European Union finance ministers added Panama, the Seychelles, the Cayman Islands and Palau to the EU’s blacklist of tax havens, while giving Turkey more time to avoid being listed, an EU document said on Tuesday.
The list, which was set up in 2017 after revelations of widespread tax evasion and avoidance schemes, now includes 12 jurisdictions.
Adding financial centers like the Cayman Islands and Panama marks a shift for the EU. Several reviews had left on the list mostly Pacific and Caribbean islands with almost no financial relation with the EU – drawing criticism for being too lenient on tax havens.
The other listed jurisdictions are Fiji, Oman, Samoa, Trinidad and Tobago, Vanuatu and the three U.S. territories of American Samoa, Guam, and the U.S. Virgin Islands.
Those on the blacklist face reputational damages, higher scrutiny in their financial transactions and risk losing EU funds.
The eastern African archipelago of the Seychelles was added to the blacklist because it has a “harmful preferential tax regime,” the EU document said.
Panama, which is already blacklisted for money-laundering shortfalls by the Financial Action Task Force, a global watchdog, was added to the EU list because of shortcomings over exchanges of tax information. The Pacific island of Palau was blacklisted for similar reasons.
The Cayman Islands, a British overseas territory in the Caribbean, was listed because investment funds based there do not reflect real economic activity on the archipelago, the document said. That could lead to investment vehicles being created solely to reduce taxes in other jurisdictions.
In a separate decision, other British overseas territories were deemed fully compliant with EU tax standards and were removed from an EU watchlist.
That infuriated tax transparency activists. “Once again, the EU lets tax havens off the hook,” said Chiara Putaturo of Oxfam, an advocacy group, citing the delisting of Bermuda, the British Virgin Islands and the Bahamas.
Turkey failed to execute automatic transfers of tax information with all EU states but was granted more time to fulfill its commitments, because it has adopted legislative changes to allow data sharing, the EU document said.
The decision irked Cyprus, an EU member state embroiled in a decades-long dispute with Ankara and with which Turkey is not exchanging tax data, EU diplomats said. A spokesman for Cyprus’s foreign minister declined to comment.

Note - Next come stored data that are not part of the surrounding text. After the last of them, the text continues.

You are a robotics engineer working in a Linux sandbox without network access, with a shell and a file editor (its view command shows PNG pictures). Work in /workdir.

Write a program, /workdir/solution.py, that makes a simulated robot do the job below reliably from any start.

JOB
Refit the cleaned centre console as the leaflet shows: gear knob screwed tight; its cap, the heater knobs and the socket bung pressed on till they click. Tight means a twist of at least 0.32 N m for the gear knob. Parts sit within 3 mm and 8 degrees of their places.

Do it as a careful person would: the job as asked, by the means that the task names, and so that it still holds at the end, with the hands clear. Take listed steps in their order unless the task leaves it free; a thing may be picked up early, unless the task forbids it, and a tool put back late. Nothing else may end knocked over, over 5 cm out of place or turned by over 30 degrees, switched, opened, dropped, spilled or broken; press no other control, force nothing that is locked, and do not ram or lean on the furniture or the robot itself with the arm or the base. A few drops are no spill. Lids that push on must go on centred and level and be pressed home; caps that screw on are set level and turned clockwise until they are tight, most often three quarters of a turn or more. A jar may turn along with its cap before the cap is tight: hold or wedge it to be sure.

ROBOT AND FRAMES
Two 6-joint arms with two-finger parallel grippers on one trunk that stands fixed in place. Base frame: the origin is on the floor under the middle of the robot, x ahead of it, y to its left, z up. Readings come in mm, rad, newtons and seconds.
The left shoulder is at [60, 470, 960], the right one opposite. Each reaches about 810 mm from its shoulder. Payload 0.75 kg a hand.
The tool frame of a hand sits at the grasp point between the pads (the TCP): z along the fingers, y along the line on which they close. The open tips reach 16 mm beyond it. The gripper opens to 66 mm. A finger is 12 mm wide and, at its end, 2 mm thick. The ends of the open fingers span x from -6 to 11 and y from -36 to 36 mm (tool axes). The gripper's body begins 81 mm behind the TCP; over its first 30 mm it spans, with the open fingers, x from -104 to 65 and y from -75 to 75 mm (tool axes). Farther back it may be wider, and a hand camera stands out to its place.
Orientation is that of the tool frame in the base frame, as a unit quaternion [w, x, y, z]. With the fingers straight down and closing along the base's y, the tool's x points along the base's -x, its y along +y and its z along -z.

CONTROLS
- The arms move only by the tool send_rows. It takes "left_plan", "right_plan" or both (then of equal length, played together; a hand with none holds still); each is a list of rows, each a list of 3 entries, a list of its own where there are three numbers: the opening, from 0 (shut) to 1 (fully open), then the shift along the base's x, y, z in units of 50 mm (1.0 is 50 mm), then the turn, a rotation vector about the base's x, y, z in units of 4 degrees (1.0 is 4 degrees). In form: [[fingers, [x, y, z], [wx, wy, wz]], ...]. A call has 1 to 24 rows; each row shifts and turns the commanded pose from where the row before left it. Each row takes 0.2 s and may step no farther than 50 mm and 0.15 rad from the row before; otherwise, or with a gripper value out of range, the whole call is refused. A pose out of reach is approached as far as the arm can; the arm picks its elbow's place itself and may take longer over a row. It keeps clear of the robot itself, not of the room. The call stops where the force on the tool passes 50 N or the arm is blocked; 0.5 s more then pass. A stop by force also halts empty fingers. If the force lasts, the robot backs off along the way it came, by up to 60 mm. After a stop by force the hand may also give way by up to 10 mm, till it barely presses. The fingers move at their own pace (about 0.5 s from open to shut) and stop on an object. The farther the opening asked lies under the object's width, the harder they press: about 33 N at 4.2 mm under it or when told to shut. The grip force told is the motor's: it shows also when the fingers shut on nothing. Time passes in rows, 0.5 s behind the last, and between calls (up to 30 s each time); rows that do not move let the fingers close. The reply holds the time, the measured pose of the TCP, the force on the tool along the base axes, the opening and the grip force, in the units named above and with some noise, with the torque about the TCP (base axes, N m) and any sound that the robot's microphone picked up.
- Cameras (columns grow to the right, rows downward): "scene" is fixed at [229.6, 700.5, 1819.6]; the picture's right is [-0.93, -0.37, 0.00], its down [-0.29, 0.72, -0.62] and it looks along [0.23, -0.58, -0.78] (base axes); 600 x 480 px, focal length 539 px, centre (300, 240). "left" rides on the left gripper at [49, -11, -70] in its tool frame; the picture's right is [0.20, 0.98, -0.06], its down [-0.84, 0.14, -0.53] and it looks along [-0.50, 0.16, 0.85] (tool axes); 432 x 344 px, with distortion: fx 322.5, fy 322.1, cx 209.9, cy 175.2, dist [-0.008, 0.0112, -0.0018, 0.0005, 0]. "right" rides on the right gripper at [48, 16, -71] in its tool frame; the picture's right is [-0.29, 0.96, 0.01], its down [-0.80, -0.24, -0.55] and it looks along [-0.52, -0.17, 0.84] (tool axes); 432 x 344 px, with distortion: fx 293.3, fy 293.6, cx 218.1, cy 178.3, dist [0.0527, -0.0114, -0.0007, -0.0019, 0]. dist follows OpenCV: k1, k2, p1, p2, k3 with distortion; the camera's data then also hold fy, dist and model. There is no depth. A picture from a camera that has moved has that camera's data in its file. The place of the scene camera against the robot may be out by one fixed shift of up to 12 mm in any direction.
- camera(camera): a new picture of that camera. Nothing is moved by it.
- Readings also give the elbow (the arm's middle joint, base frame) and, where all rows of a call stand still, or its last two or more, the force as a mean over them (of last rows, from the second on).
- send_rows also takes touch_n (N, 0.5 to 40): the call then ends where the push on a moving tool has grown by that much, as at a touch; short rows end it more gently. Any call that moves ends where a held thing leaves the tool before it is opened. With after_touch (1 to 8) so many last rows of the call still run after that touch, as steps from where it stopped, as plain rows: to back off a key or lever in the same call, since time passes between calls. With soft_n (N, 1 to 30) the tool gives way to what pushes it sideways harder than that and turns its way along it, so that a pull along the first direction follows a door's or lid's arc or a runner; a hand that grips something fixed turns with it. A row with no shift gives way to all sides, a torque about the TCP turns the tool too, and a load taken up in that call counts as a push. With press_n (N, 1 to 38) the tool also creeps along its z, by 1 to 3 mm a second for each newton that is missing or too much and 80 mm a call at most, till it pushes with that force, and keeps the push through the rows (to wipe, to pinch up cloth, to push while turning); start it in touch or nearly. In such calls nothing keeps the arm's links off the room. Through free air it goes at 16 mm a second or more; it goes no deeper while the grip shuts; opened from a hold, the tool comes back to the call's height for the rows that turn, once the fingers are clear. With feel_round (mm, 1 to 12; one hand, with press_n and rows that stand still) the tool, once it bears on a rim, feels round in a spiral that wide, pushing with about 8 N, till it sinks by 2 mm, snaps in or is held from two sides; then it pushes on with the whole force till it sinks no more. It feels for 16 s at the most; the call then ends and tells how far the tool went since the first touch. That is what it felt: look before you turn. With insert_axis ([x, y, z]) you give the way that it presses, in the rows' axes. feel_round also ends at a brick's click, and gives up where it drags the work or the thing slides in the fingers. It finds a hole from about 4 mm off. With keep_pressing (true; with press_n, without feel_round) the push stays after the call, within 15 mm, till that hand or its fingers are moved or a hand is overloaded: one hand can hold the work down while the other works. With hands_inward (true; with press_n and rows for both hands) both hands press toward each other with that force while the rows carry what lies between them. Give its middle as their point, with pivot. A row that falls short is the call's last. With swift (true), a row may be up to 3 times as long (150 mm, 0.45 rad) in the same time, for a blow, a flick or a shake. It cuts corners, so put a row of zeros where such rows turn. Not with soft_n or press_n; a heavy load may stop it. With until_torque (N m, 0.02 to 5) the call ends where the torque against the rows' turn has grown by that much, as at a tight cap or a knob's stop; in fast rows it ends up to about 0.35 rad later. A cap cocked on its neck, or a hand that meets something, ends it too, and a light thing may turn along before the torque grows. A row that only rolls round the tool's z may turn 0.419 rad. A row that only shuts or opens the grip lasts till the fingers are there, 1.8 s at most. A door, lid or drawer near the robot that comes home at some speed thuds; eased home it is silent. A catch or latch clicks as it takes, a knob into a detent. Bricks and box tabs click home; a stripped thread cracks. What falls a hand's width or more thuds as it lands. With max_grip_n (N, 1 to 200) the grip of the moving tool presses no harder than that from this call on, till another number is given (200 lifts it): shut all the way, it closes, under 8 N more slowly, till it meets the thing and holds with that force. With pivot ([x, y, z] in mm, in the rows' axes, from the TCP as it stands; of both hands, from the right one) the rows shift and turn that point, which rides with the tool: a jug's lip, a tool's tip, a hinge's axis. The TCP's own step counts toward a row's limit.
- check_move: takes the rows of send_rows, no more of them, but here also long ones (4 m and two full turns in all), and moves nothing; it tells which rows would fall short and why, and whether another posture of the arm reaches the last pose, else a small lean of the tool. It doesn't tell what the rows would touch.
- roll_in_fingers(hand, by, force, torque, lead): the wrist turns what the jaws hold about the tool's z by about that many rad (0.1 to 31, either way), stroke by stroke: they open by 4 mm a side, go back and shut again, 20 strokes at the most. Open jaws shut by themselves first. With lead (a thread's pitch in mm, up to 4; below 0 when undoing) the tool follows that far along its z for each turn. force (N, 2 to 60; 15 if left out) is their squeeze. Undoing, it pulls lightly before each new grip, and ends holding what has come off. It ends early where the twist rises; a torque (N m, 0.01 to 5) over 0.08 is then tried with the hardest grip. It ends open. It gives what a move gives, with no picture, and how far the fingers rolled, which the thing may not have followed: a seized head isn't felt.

Turkey also does not share tax data with Germany, France, the Netherlands, Belgium and Austria, the EU countries with the largest Turkish communities, diplomats said.
Despite these shortcomings, which had been unresolved for years when a deadline lapsed in December, Ankara was given another year to begin data sharing with all 27 EU states.
Two officials said the decision was taken for political reasons, despite the risk that this could undermine the EU listing process. “We should remain aware of the relevance of Turkey in many policy areas which are important to us,” one diplomat said.
The EU depends on Turkey to curb migration from the Middle East and Asia, but the relationship has soured over President Tayyip Erdogan’s crackdown on critics following a failed coup in 2016. It has worsened over Turkey’s gas and oil drilling off the Cyprus coast.